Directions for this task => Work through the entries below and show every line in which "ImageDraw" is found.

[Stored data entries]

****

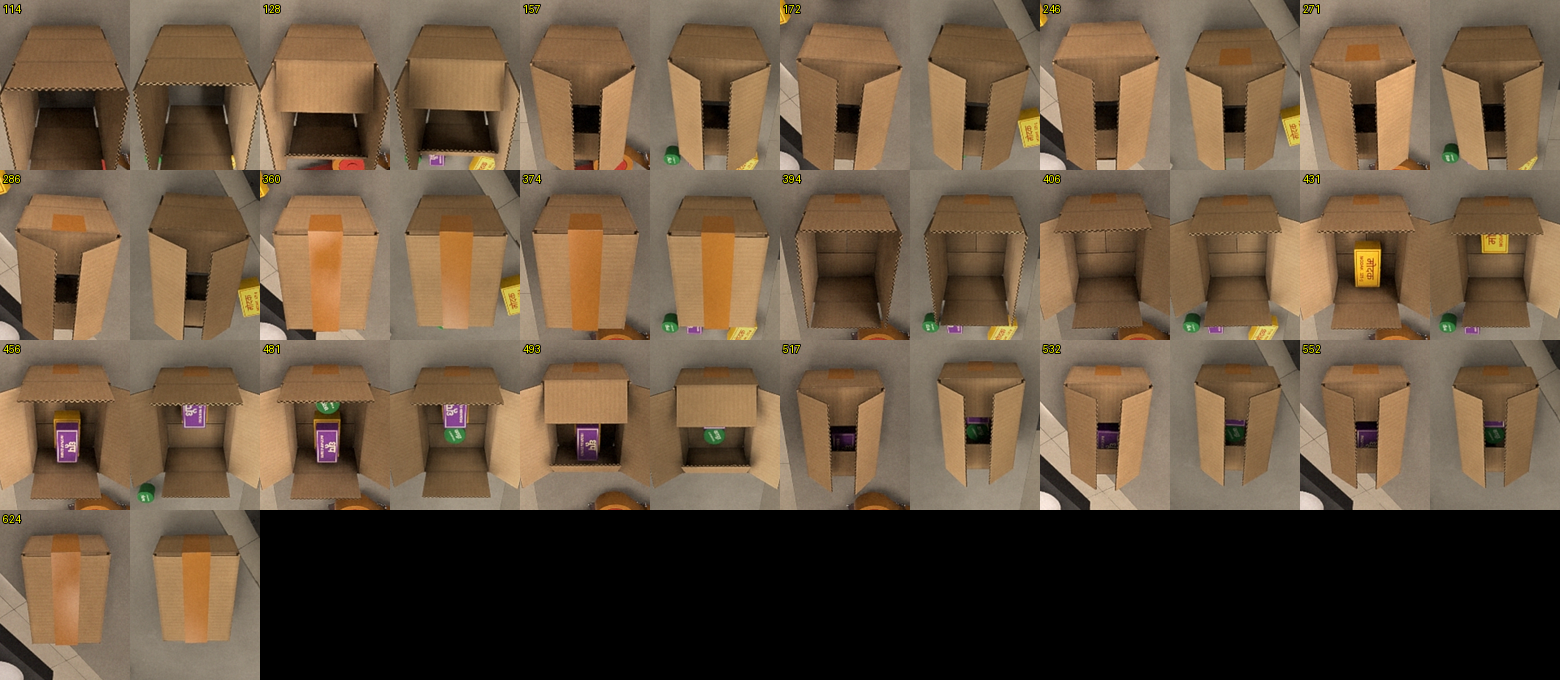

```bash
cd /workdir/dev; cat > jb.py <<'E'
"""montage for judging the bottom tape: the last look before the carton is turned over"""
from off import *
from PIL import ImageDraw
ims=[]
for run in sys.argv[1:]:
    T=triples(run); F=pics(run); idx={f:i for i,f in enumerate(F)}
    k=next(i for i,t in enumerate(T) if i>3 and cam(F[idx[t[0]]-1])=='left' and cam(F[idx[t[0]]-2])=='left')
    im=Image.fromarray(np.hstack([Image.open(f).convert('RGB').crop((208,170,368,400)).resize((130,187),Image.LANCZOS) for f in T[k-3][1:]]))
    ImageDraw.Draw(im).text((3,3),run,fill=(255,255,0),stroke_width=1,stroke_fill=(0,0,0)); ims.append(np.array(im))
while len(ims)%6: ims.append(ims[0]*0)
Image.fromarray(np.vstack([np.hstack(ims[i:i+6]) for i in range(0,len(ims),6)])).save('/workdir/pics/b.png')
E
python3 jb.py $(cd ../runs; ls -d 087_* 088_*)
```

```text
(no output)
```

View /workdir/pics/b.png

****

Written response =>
from PIL import ImageDraw
    ImageDraw.Draw(im).text((3,3),run,fill=(255,255,0),stroke_width=1,stroke_fill=(0,0,0)); ims.append(np.array(im))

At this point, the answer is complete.